AI-Generated Content: All content on this page was generated by AI to highlight key points from the meeting. For complete details and context, we recommend watching the full video. so we can fix them.

Summary

The Oversight Subcommittee on Weaponization of State Government heard testimony that Michigan’s emergency laws allow broad unilateral executive and agency action, and the panel discussed legislative fixes including a required pandemic response plan.

The Oversight Subcommittee on Weaponization of State Government heard testimony that Michigan’s emergency authorities can vest broad, indefinite lawmaking powers in executive-branch officials — a situation the witness said risks future "weaponization" of government.

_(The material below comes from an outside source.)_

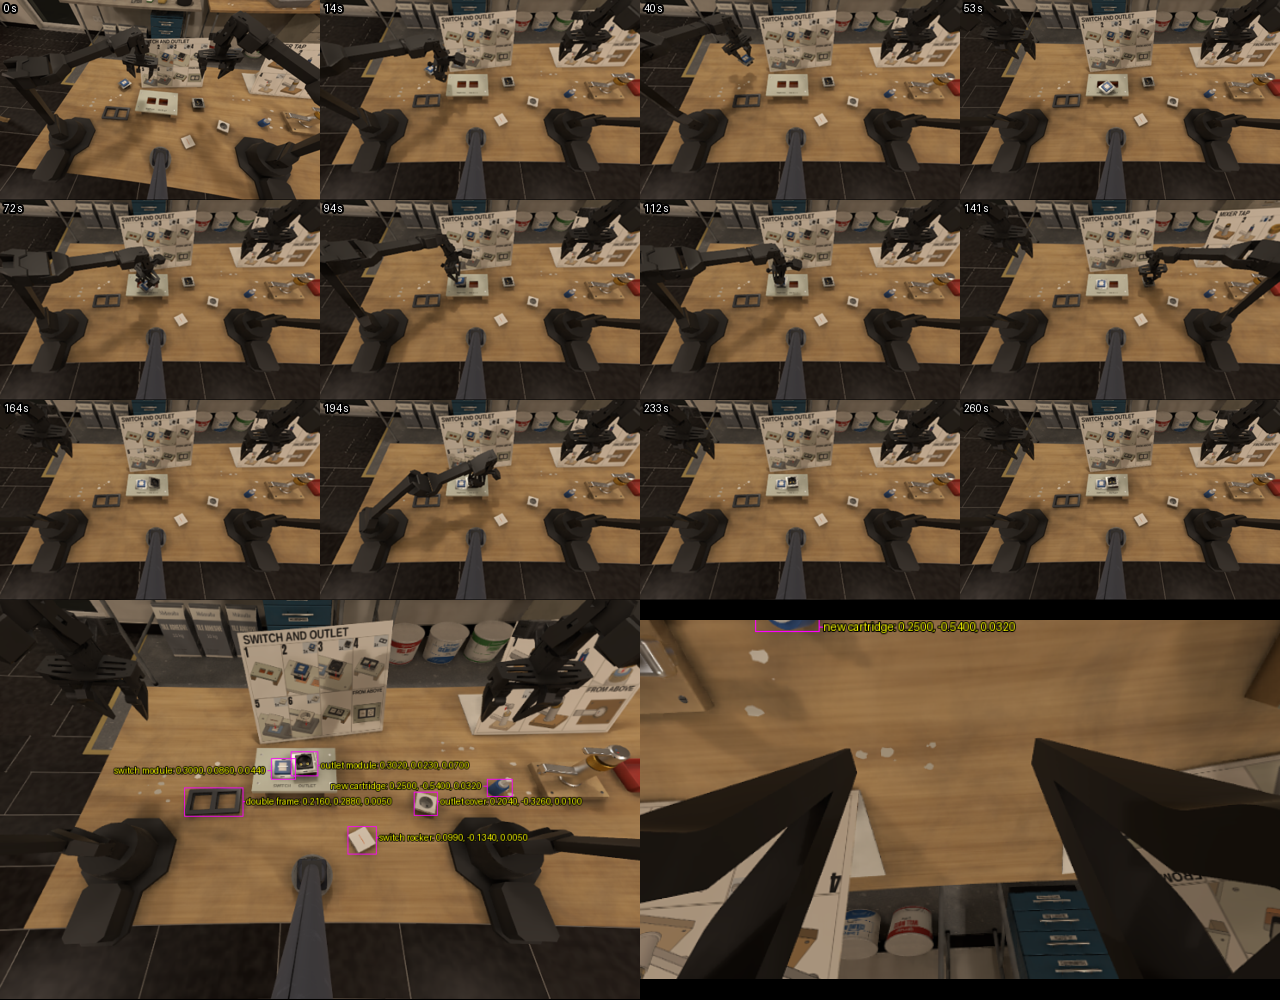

Michael Van Beek, director of research at the Mackinac Center for Public Policy, told the subcommittee the state’s emergency regime contains weak triggers, vague statutory language and few procedural constraints. "No person exercising powers of one branch shall exercise powers properly belonging to another branch except as expressly provided in this constitution," Van Beek quoted of the Michigan Constitution and used the line to argue that the existing emergency statutes permit executives and agency directors to exercise lawmaking authority that the legislature should retain or more tightly define.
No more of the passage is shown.